To determine the size of the new Schedule 40 steel pipe required to carry at least 400 gallons per minute (gpm) of water at 80 degrees Fahrenheit (F) through a system with a total length of 75 feet, we can use the Hazen-Williams equation. This equation relates the flow rate, pipe diameter, pipe length, and other factors.
The Hazen-Williams equation is as follows:
Q = 0.00254 * C * d^2 * (h^(0.63)) * (l^(0.54))
Where:
Q is the flow rate (gallons per minute)
C is the Hazen-Williams coefficient (dependent on the pipe material)
d is the pipe diameter (in inches)
h is the head loss (feet per 100 feet of pipe)
l is the pipe length (feet)
First, we need to determine the Hazen-Williams coefficient (C) for Schedule 40 steel pipe.

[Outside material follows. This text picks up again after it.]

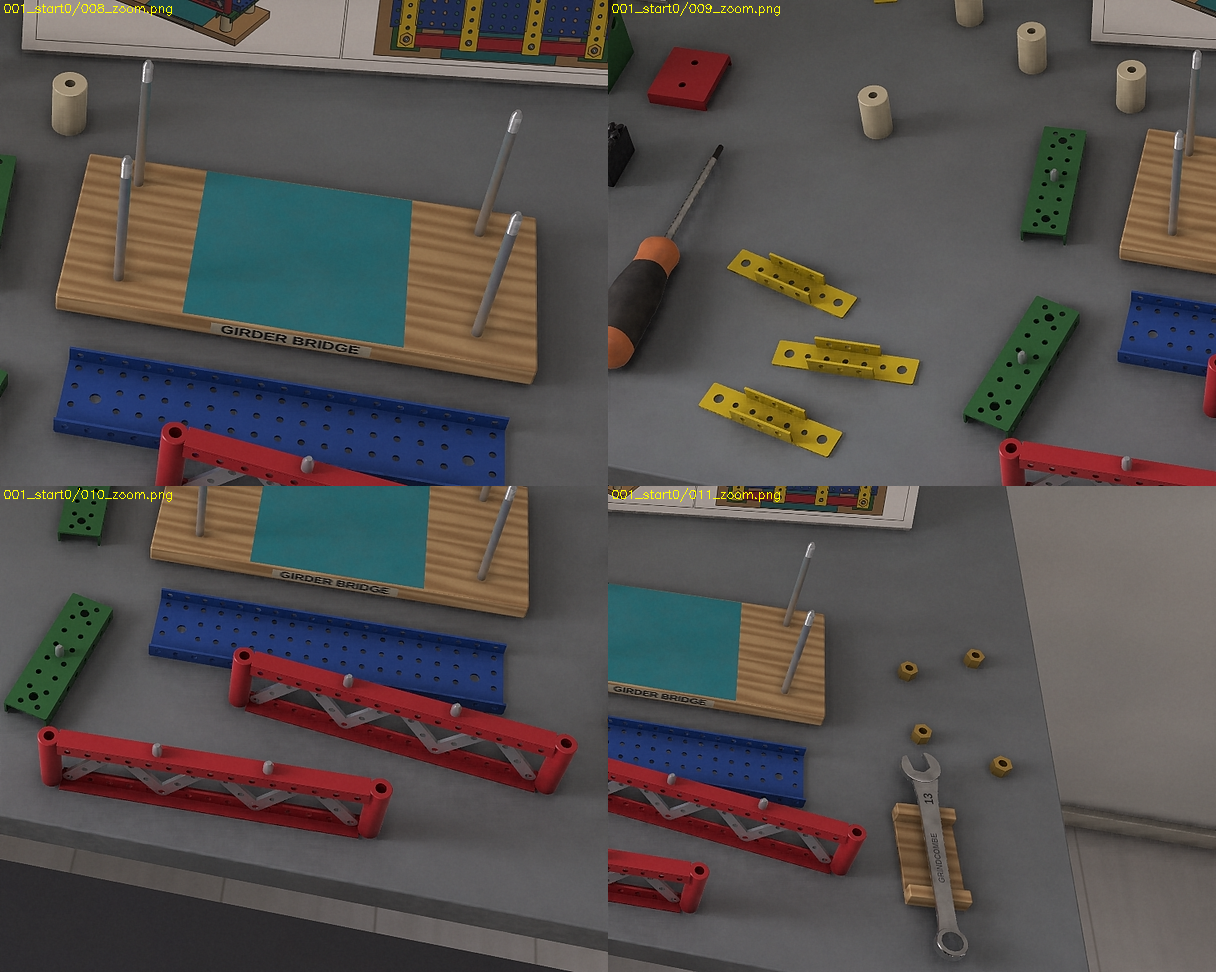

The Hazen-Williams coefficient for Schedule 40 steel pipe is typically around 120.
Next, we can rearrange the Hazen-Williams equation to solve for the pipe diameter (d):
d = (Q / (0.00254 * C * (h^(0.63)) * (l^(0.54))))^(1/2)
Plugging in the given values:
Q = 400 gpm
C = 120
h = 0 (assuming no significant head loss)
l = 75 ft
d = (400 / (0.00254 * 120 * (0^(0.63)) * (75^(0.54))))^(1/2)
d = (400 / (0.00254 * 120 * 1 * 75^(0.54)))^(1/2)
Using a calculator, we can solve this equation:
d ≈ 3.56 inches
Therefore, a new Schedule 40 steel pipe with a diameter of approximately 3.56 inches would be needed to carry at least 400 gallons per minute of water at 80 degrees Fahrenheit through a 75-foot system with no significant head loss.